Konon dalam kasus VA, polisi pun mendapati ada 15 kali transferan ke VA untuk tahun 2017 saja, belum termasuk tahun 2018 yang menyebabkan dia terseret kasus prostitusi online kali ini. Maka wajar, muncikari yang memfasilitas VA pun bisa meraup nilai transaksi mencapai Rp 2,8 miliar per tahun. Sungguh, pekerjaan yang hebat tapi sesat.
Gila, prostitusi online berkocek triliunan. Rp 65 triliun per tahun uang "hangus" untuk transaksi urusan seks. Nilai yang sangat fantastis. Bila dikonversi, ibaratnya, "klub prostitusi" bisa membeli 36 pemain sekelas Cristiano Ronaldo dalam setahun. Atau uang itu pun bisa digunakan untuk membiayai sekitar 541.000 mahasiswa bila biaya kuliah 15 juta per semester hingga lulus dalam kurun waktu 4 tahun.
Bila kita ingat, nilai kerugian akibat kemacetan di Jabodetabek yang menjadi "asap jalanan" pun mencapai Rp 65 triliun setara dengan bisnis esek-esek setahun.
Superfantastis nilai transaksi prostitusi di megeri ini, bahkan setara dengan asset yang dikelola salah satu industri jasa keuangan non bank yang dimulai sejak 1992, setelah 25 tahun baru bisa mengelola asset Rp. 65 triliun.
Sangat janggal tapi nyata.
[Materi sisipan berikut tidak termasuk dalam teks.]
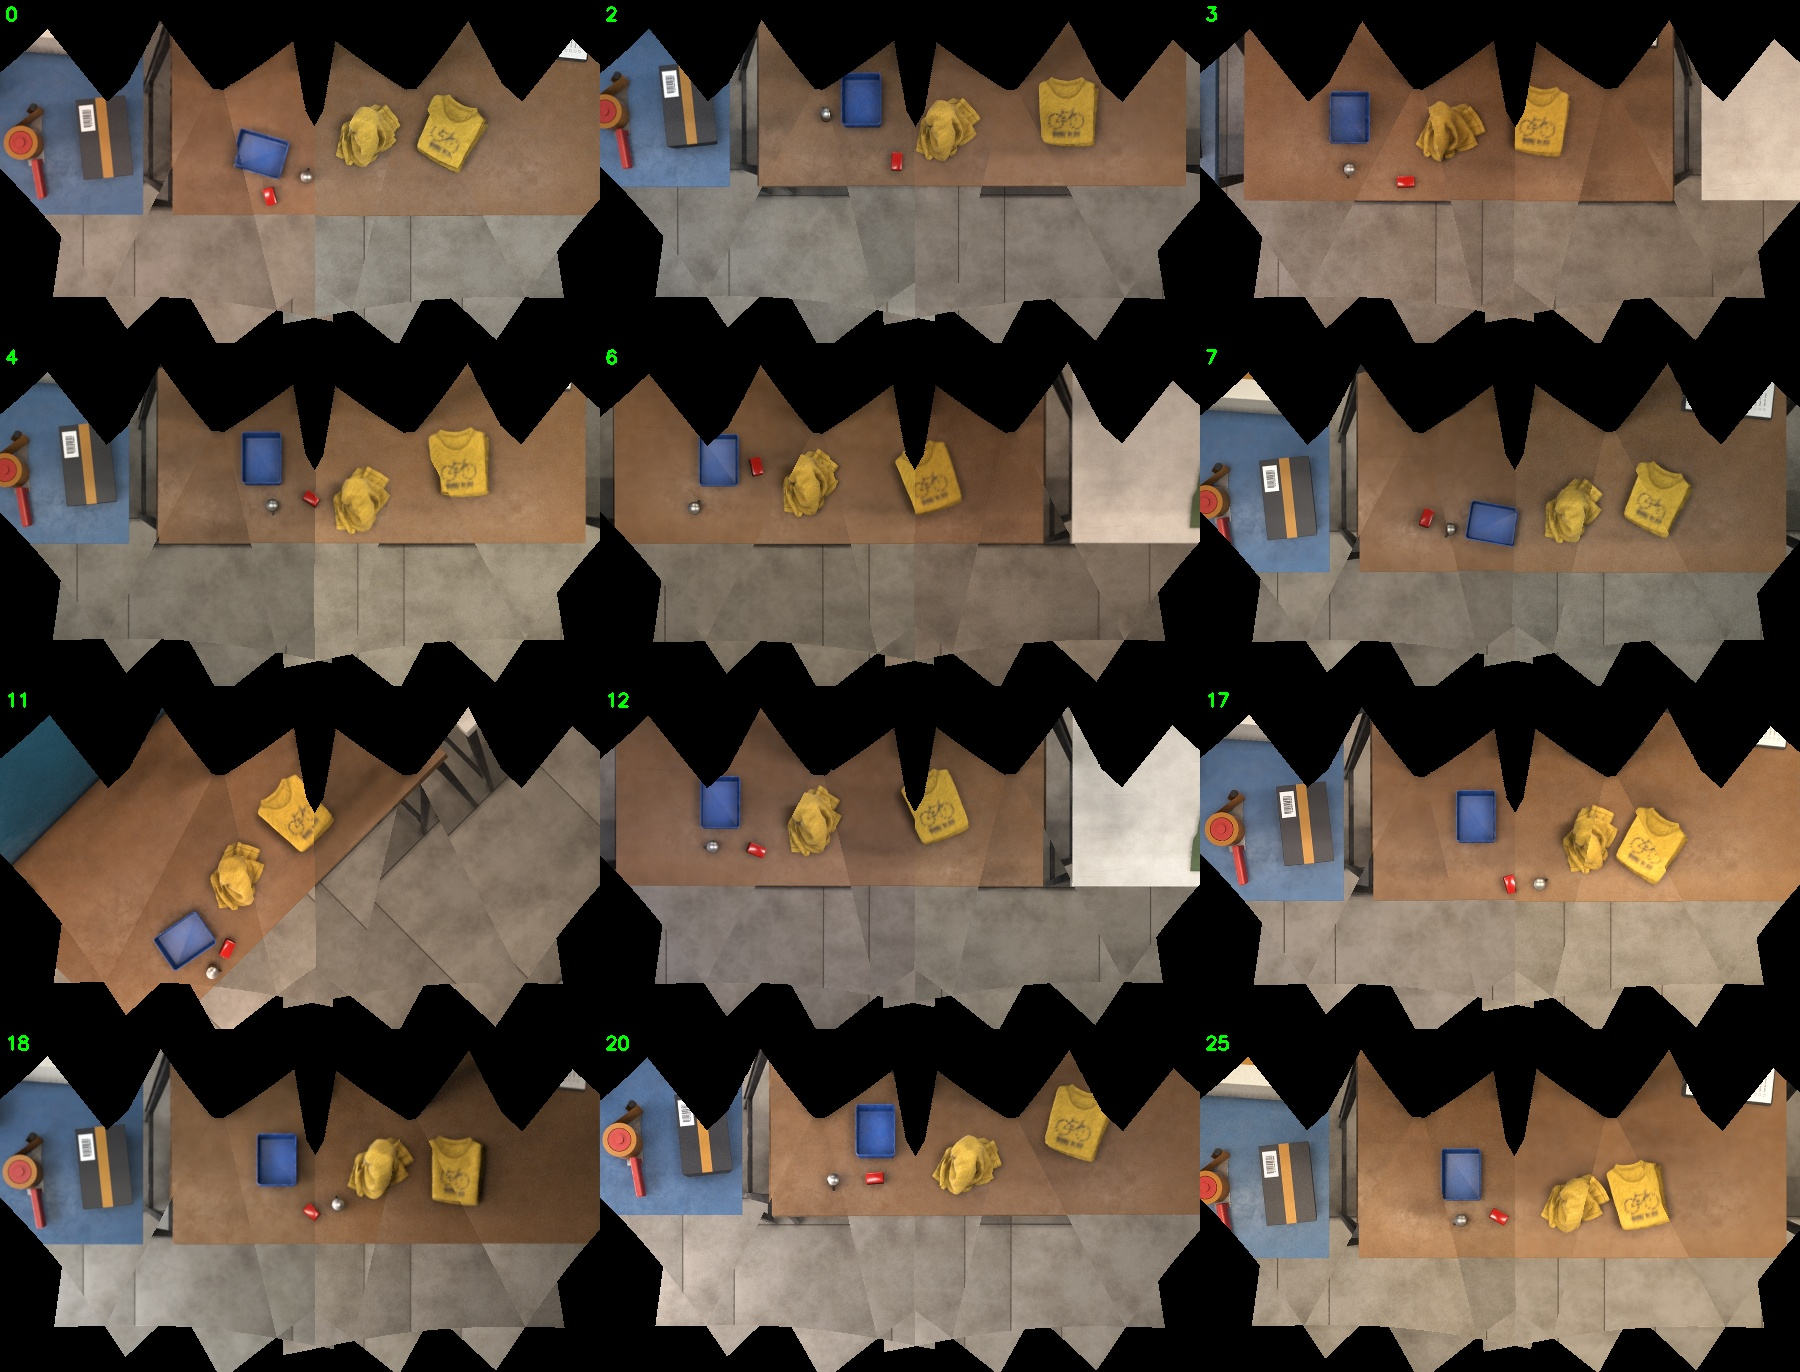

Bisnis prostitusi yang "dilarang" tapi transaksinya menggiurkan. Bukan hanya miliaran tapi trilyunan. Sangat janggal, karena nyatanya masih ada saja laki-laki "konsumen" yang mau membayar mahal hanya untuk urusan seks.
Begitu sebaliknya, tidak sedikit pula perempuan "penjaja seks" yang meraup kocek dari bisnis "haram" esek-esek. Itu semua menjadi bukti hebatnya hukum ekonomi, tidak mungkin ada supplai bila tidak ada demand.
Tapi menilik lebih jauh, maraknya prostitusi tidak bisa dilepaskan dari beberapa risiko era kapitalisme modern, seperti: gaya hidup hedonisme dan konsumerisme, himpitan ekonomi, maupun perilaku menyeleweng yang kini menjadi "mind set" kaum metropolis. Jadi bisa divonis, bisnis prostitusi bahkan bisa makin marak ke depan bukan hanya urusan nafsu seksual semata. Tapi pun punya nilai ekonomis yang menggiurkan.
Apalagi di kalangan artis atau selebritas. Bisa jadi, banyak laki-laki rela menggelontorkan puluhan juta demi berkencan dengan perempuan terkenal untuk sebuah kepuasan atau kepercayaan diri. Bagai mendapatkan "sesuatu" yang langka dan mahal, buat segelintir orang kaya mungkin memang menjadi prestise tersendiri. Selain eksklusif pun limited edition, begitulah kira-kira dibenaknya.
Prostitusi adalah realitas. Bahkan transaksinya merogoh kocek trilunan rupiah. Apakah peradaban ini akan tetap bertahan atau ada kesadaran baru untuk memberantasnya?
Suka atau tidak, mau atau tidak. Patut disadari, perilaku dan praktik prostitusi adalah perbuatan jahat. Karena prostitusi bisa dibilang sebagai "gerbang" timbulnya dampak lanjutan perilaku kriminal lainnya seperti narkoba, perjudian, pembunuhan, bahkan perdagangan manusia. Bahkan semua pihak pasti sepakat, prostitusi merupakan penghancur moral keluarga dan masyarakat.